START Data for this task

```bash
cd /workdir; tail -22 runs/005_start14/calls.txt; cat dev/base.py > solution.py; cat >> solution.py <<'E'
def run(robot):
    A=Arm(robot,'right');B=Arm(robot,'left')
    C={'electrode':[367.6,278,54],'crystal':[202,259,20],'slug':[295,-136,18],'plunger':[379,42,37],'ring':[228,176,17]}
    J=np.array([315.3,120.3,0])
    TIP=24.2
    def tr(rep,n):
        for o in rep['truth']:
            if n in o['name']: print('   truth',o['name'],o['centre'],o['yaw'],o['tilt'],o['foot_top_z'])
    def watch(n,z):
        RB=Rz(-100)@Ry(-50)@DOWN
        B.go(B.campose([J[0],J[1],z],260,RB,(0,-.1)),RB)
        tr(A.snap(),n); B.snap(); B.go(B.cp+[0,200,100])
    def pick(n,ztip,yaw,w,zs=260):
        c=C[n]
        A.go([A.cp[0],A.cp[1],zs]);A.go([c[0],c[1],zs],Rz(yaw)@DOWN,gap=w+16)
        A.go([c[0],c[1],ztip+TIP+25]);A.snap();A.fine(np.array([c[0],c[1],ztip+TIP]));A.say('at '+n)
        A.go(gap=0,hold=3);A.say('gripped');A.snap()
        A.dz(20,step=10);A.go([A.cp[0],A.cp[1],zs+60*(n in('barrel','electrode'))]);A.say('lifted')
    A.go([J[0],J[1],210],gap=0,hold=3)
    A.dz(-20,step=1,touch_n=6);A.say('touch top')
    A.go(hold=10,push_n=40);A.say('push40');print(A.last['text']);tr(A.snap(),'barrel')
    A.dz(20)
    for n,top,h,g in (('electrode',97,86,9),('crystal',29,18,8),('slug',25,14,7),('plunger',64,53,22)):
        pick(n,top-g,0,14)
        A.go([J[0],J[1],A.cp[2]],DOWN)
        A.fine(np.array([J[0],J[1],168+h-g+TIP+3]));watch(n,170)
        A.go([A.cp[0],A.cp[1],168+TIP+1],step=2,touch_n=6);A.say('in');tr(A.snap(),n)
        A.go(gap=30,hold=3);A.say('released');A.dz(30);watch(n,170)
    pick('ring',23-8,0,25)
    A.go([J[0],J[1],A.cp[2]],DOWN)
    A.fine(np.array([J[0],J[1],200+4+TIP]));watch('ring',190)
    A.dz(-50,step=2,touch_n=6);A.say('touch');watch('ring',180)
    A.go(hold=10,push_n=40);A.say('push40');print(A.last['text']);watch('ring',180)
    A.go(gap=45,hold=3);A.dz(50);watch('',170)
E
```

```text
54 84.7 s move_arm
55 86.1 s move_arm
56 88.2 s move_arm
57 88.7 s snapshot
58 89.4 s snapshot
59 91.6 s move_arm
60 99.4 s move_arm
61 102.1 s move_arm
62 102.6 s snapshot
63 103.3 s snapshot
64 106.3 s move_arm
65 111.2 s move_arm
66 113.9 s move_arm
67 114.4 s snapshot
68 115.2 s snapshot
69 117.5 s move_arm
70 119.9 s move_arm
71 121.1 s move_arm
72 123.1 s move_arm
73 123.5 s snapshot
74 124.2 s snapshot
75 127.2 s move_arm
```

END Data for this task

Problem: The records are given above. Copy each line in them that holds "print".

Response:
            if n in o['name']: print('   truth',o['name'],o['centre'],o['yaw'],o['tilt'],o['foot_top_z'])
    A.go(hold=10,push_n=40);A.say('push40');print(A.last['text']);tr(A.snap(),'barrel')
    A.go(hold=10,push_n=40);A.say('push40');print(A.last['text']);watch('ring',180)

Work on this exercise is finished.